In phytotherapy, the leaves (collected eliminating the petiole and dried in shade in aerated locations) and the buds, are used in the symptomatic treatment of the venous insufficiency, in the haemorrhoids symptomatology and in the minor diarrheal diseases.
For topical utilization, for preparations against the itching and the flaking dandruff of the scalp.
Preparations:
Anti-diarrheal infusion
Four spoons of fresh leaves, or two of dried ones, in one litre of cold water. Make boil over low heat for a quarter of an hour. Drink 4-5 glasses during the day adding lemon juice and some honey.
Gargling decoction
To boil 30 grams of dried leaves in one litre of water, strain squeezing the residual, filter, and leave to cool. To do a gargling each three hours.

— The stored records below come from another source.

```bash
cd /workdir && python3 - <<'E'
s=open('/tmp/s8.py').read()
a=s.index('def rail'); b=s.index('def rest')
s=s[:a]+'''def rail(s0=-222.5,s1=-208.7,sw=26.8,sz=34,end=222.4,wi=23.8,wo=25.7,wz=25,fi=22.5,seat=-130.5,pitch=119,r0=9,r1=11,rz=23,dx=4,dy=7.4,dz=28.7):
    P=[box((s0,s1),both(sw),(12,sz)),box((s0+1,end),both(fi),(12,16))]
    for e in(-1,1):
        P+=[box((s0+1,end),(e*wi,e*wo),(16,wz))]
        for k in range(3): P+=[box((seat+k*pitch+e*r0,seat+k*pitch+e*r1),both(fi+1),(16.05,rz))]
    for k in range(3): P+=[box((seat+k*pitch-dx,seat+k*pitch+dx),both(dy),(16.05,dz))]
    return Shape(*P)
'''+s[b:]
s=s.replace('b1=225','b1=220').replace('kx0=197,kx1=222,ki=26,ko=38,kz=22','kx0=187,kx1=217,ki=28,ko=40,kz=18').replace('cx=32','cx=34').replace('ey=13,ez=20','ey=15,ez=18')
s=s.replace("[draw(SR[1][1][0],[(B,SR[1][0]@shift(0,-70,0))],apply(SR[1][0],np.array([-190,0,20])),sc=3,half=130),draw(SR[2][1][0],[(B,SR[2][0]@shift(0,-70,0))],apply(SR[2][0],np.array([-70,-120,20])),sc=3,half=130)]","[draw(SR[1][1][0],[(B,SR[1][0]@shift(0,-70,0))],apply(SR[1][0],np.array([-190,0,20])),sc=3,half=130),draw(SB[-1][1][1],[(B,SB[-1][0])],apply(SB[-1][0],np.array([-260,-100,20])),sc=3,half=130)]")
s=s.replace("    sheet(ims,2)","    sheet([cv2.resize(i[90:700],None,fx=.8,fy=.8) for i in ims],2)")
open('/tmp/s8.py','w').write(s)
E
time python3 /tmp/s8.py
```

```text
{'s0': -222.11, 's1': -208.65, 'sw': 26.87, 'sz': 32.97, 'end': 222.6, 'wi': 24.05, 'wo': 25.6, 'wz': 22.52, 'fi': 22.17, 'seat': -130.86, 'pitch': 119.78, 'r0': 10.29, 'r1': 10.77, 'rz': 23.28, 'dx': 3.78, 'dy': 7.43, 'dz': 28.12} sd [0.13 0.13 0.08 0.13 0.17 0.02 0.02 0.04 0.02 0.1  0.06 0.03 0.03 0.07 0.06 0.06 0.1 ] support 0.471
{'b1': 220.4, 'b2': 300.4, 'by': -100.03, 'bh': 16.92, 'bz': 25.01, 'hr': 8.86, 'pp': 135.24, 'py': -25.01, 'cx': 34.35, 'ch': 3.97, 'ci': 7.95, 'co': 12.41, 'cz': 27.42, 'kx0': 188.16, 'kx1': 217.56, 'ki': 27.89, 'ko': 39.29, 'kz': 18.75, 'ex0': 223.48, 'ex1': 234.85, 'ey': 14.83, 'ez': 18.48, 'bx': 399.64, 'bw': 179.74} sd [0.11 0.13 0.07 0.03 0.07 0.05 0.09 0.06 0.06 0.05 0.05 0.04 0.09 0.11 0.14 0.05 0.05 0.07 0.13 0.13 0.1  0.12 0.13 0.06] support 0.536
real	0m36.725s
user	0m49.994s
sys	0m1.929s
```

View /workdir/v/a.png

Nocino, digestive and healthy liqueur
250 grams of nuts with green husk to be cut in four pieces and put in a resealable glass container with a blend of 350 grams of alimentary alcohol at 95° and 250 cl of water (or of dry white wine) to be exposed at the sun for 40 days, shaking every 3-4 days. After this, to add 2 grams of cinnamon bark, 10 seeds of fennel, 10 fresh petals of rose and 5 cloves. Then leave to rest for one week in the dark and filter with a fine gauze or tissue paper, add 150 grams of sugar, shaking until this has dissolved completely and put again in the dark where it must remain “seasoning” for one year.
Nocino liqueur: traditional Modenese recipe
Collect 33 nuts with soft green husk around the end of June (the tradition says they are to be collected on June 24th, St. John, by female hands and cut in four parts with a non metallic instrument in order to avoid the oxidation) and put the pieces obtained in a glass container or equipped with cover with 800-900 gram of sugar. Keep covered, after having periodically mixed, for two days; add then 1 litre of alimentary alcohol at 95°, 3 to 5 cloves according to the taste, a small piece of cinnamon and the yellow outer zest of half organic lemon. Leave the container in a sunny position for 60 days and mix 2-3 times per week. To filter accurately and bottle in dark glass, cork and keep in the cool and in the dark for at least two months before consuming.
Synonyms: Juglans regia var. pyriformis Lieb. (1850) ; Juglans regia L. var. intermedia (Jacques) C. DC. (1862); Juglans regia var. kamaonica C. DC. ex DC.(1864); Juglans regia subsp. fallax (Dode) Popov (1929); Juglans regia subsp. turcomanica Popov (1929); Juglans regia subsp. kamaonica (C. DC.) Mansf. (1959); Juglans regia L. subsp. sinensis (C.DC.) Ohle (1986).